Joseph Stalin (left) and Adolf Hitler (right), who were leaders of the Soviet Union and Nazi Germany respectively, are commonly described as being the most notable dictatorial rulers of totalitarian regimes.

Totalitarianism is a political system or a form of government that prohibits opposition parties, restricts individual opposition to the state and its claims, and exercises an extremely high degree of control over public and private life. It is regarded as the most extreme and complete form of authoritarianism. Political power in totalitarian states has often been held by autocrats which employ all-encompassing propaganda campaigns broadcast by state-controlled mass media.[1]

Totalitarian regimes are often characterized by extensive political repression, a complete lack of democracy, widespread personality cultism, absolute control over the economy, restriction of speech, mass surveillance, and widespread use of state terrorism. Other aspects of a totalitarian regime includes the use of concentration camps, repressive secret police, religious persecution or state atheism, extensive practice of capital punishment, possible possession of WMDs, fraudulent elections (if they take place), and potentially state-sponsored mass murder and genocides. Historian Robert Conquest describes a totalitarian state as one recognizing no limits to its authority in any sphere of public or private life and which extends that authority to whatever length feasible.[1]

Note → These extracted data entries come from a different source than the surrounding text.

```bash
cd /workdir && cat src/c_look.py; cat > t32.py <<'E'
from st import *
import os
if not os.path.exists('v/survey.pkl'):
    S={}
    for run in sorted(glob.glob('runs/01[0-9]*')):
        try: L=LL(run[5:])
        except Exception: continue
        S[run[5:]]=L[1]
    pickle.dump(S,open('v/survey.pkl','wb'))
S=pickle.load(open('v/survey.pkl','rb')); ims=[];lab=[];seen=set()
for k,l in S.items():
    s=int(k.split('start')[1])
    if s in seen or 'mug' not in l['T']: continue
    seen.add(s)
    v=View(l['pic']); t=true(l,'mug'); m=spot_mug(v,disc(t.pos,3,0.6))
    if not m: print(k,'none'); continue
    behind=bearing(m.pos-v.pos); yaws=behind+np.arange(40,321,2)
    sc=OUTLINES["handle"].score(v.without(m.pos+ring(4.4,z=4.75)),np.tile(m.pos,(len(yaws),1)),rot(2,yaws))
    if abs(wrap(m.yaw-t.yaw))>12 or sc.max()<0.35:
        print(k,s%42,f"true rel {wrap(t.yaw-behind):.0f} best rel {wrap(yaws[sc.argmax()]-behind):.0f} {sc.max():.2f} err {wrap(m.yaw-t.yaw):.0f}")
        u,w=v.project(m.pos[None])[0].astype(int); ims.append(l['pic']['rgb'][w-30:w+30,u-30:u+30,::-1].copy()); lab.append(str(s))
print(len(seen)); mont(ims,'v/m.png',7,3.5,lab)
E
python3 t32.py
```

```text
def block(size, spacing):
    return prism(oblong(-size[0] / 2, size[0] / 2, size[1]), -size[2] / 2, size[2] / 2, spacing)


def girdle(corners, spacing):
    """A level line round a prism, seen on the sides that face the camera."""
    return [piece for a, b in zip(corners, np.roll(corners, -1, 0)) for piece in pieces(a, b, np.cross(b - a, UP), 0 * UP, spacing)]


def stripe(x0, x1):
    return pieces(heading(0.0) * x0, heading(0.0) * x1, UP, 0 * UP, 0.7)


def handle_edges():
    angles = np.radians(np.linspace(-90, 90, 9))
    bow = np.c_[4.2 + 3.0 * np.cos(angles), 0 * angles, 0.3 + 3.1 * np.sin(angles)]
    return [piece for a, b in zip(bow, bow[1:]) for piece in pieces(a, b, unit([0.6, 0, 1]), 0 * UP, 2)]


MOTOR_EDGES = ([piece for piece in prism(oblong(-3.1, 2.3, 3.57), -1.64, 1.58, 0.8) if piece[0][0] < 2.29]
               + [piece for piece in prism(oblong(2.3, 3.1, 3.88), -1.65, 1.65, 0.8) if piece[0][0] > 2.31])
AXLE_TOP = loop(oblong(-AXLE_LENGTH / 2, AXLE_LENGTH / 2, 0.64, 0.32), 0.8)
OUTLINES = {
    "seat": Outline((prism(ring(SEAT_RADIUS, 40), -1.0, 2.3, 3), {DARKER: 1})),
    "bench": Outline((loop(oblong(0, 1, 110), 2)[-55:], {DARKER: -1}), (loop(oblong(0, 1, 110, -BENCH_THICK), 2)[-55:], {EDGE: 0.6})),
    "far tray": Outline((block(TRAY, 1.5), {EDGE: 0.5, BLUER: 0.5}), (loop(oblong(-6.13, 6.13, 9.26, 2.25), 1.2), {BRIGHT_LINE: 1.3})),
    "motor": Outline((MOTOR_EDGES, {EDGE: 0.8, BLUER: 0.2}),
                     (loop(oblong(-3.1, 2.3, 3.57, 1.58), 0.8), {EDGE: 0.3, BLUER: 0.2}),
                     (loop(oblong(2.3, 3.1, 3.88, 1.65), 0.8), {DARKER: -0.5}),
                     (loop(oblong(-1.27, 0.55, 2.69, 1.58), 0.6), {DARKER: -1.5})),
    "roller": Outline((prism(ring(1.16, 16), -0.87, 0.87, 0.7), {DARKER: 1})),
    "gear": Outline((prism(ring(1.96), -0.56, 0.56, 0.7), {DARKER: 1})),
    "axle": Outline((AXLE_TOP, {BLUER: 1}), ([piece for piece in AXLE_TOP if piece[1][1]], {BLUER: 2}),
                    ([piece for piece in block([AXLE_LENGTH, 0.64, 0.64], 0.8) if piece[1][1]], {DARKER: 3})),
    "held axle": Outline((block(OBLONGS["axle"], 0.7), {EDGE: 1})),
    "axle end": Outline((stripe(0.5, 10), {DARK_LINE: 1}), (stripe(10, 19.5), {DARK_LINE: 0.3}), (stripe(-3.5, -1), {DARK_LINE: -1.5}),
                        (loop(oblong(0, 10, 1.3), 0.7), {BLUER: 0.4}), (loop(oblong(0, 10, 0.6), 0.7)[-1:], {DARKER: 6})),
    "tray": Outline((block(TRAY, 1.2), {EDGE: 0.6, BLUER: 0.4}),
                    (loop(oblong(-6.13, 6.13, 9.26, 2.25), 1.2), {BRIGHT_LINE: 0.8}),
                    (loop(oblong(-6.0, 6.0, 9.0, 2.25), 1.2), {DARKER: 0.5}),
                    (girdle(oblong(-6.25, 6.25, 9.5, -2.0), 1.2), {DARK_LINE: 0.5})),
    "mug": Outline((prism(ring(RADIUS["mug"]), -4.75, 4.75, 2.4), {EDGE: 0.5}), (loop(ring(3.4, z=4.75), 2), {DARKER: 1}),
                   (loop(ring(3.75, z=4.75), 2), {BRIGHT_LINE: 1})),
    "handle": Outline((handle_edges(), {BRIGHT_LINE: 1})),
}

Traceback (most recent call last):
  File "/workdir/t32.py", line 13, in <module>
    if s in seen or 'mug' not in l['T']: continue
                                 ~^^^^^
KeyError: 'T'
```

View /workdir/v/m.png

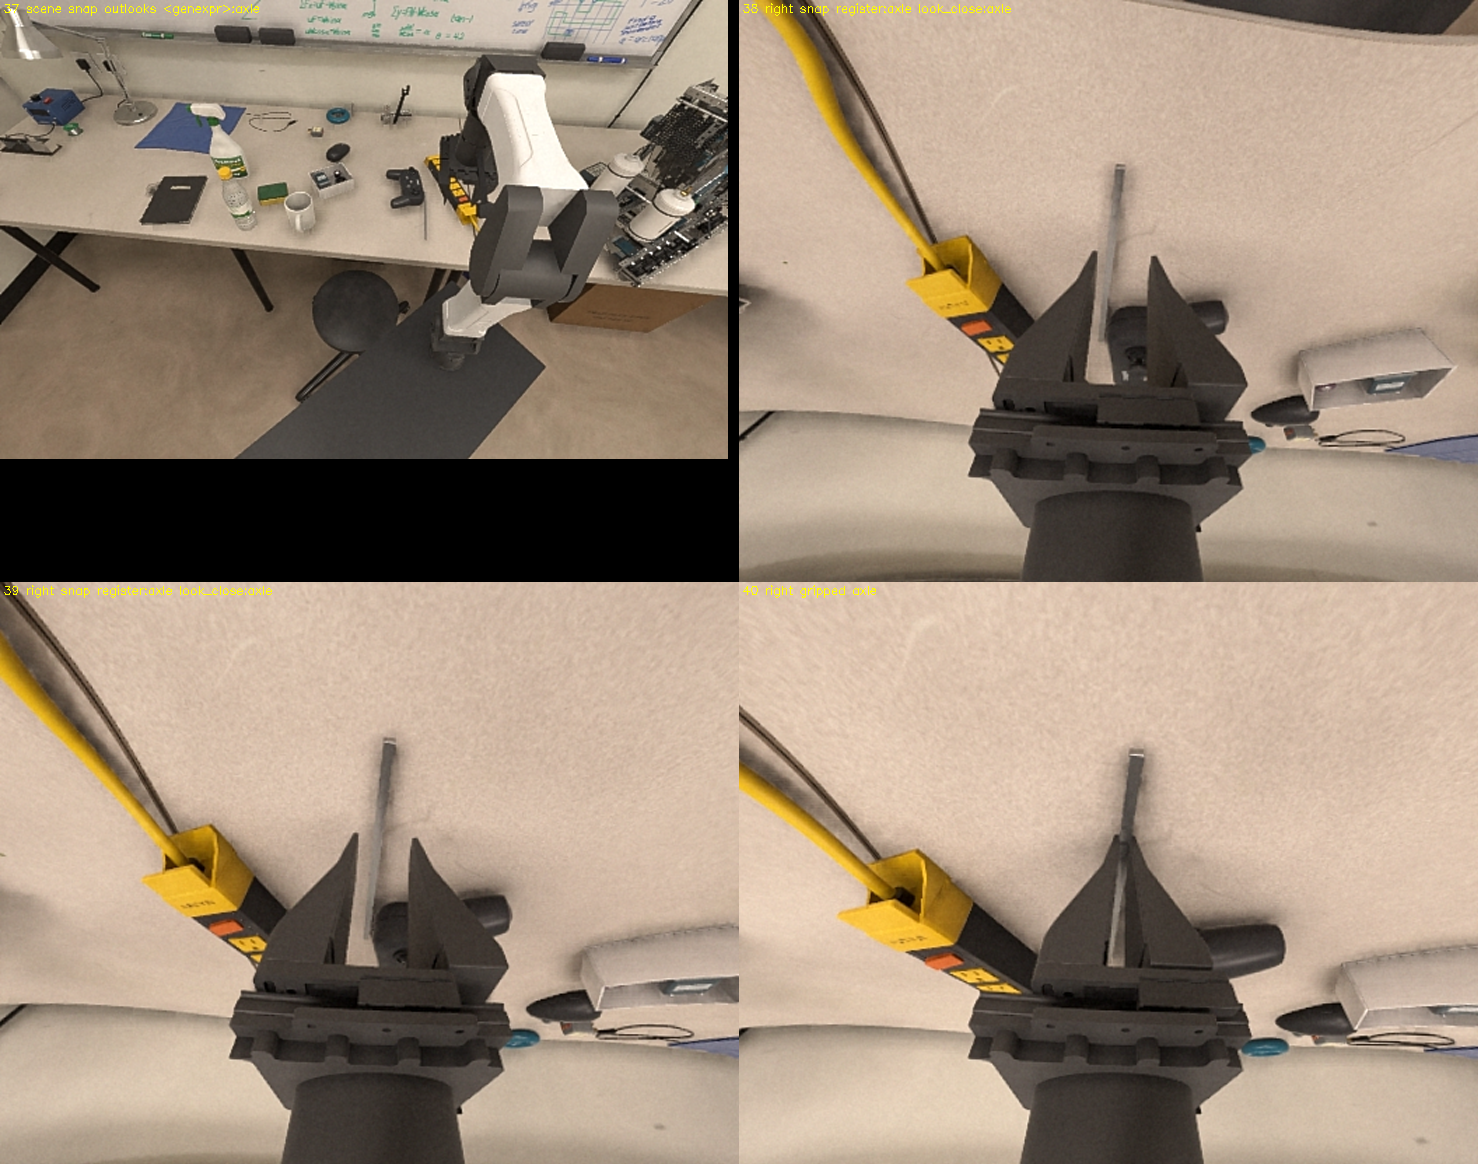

The concept was first developed in the 1920s by both Weimar jurist (and later Nazi academic) Carl Schmitt and, concurrently, the Italian fascists. Italian fascist Benito Mussolini said "Everything within the state, nothing outside the state, nothing against the state". Schmitt used the term Totalstaat in his influential 1927 work on the legal basis of an all-powerful state, The Concept of the Political.[2] The term gained prominence in Western anti-communist political discourse during the Cold War era as a tool to convert pre-war anti-fascism into postwar anti-communism.[3][4][5][6][7]

Totalitarian regimes are different from other authoritarian regimes. The latter denotes a state in which the single power holder—an individual "dictator", a committee or a junta or an otherwise small group of political elite—monopolizes political power. "[The] authoritarian state [...] is only concerned with political power and as long as that is not contested it gives society a certain degree of liberty".[8] Authoritarianism "does not attempt to change the world and human nature".[8] In contrast, a totalitarian regime attempts to control virtually all aspects of the social life, including the economy, education, art, science, private life and morals of citizens. Some totalitarian governments may promote an elaborate ideology: "The officially proclaimed ideology penetrates into the deepest reaches of societal structure and the totalitarian government seeks to completely control the thoughts and actions of its citizens".[9] It also mobilizes the whole population in pursuit of its goals. Carl Joachim Friedrich writes that "a totalist ideology, a party reinforced by a secret police, and monopoly control of [...] industrial mass society" are the three features of totalitarian regimes that distinguish them from other autocracies.[8]